Ardmore, located in the Highlands (as per the SWA; some still list in the Speyside), is one of a handful of distilleries outside Islay known for producing peated whisky. I’ve not had very many Ardmores but I’ve not had a bad one. There’s not very much available as official bottlings: there’s the Ardmore Traditional, which is a very good value when found in the neighbourhood of $30, but not so much when found in the neighbourhood of $50 (it depends on where in the US you are); and there’s a very expensive 30 yo–I don’t believe I’ve seen any other official bottlings in the US. But the independents, as always, do a good job of supplementing the negligence of the owners. In the last year or two, in particular, a large number of expressions from the early 1990s have come on the market and this distillery’s stock has seemed to be on the rise among the general populace of whisky geeks.
The Ardmore I am tasting tonight was bottled by Cadenhead’s in 1996 (back when the venerable Scots company was still in the US market) and is from the 1977 vintage. As it represents a rare opportunity for me to taste a middle-aged whisky distilled in another era I couldn’t pass the bottle up when I saw it.
Ardmore 18, 1977 (59.3%, Cadenhead’s Authentic Collection; from my own bottle)
The label only specifies that this was matured in an oak cask (not terribly useful as Scotch whisky by law cannot be matured in anything but oak casks) but I would guess this was ex-bourbon.

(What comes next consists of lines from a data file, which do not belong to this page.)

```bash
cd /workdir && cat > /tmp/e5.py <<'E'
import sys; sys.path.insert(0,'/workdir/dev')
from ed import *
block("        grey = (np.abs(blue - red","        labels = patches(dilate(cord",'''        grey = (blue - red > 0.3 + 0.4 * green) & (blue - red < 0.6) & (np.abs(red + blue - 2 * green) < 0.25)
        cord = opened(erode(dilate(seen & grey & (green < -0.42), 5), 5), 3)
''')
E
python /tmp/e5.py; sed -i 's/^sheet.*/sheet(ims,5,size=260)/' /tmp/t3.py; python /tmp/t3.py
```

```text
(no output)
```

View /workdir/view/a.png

Nose: Very light peat–sweet and minerally in nature. Medicinal–not phenolic though, more like aspirin (sour). After a minute or so that sourness turns into sour smoke; faint hints of rubber too (pencil eraser). A musky sweetness becomes apparent after a few more minutes (under the smoke). A little powdered ginger too. With water the sweetness is clearly fruity, and the fruit is of tropical origin. Nothing extravagant or over the top, but it’s quite the development from the initial aromas: the sour smoke is now all but gone.

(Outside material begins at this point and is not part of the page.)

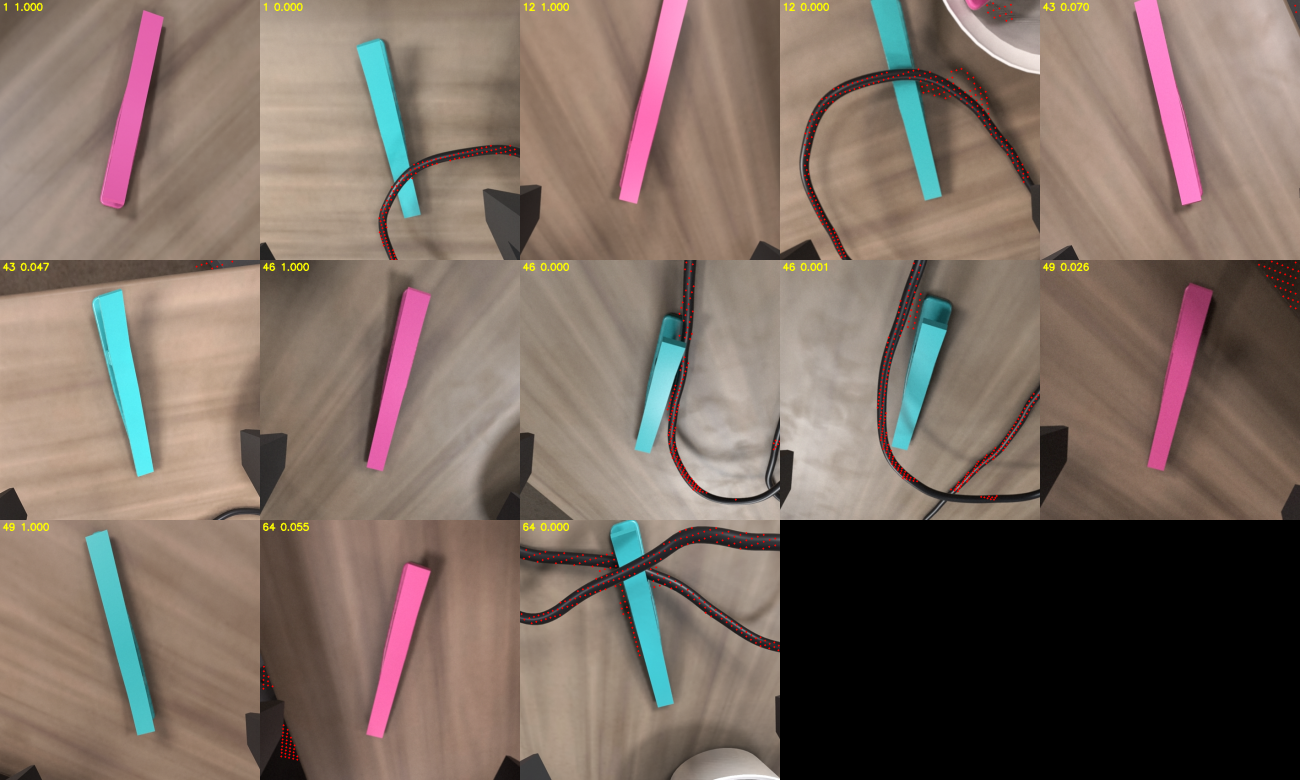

Palate: Amazingly drinkable at full strength: oily texture and a thick, minerally sweetness that expands and all but explodes on the tongue. Peat but not a lot of smoke. White pepper, powdered ginger, a touch of salt. Draws from a limited, somewhat austere palette of flavours but it does a lot with what it’s got. Let’s see what water does (just a drop): oh yes, water unlocks that musky sweetness that peeped through on the nose. A very pleasant and bright burst of over-ripe peaches turning to tinned pineapple. It’s as though a button of a charcoal gray jacket is undone to reveal a glimpse of a baroque waistcoat underneath, and then another, and then another till finally the jacket is taken off completely and it’s like it was never there in the first place (“whatever”, ed.). Amazing transformation. Who knows maybe it would have happened without water too if I’d left it alone for much longer, but I doubt it.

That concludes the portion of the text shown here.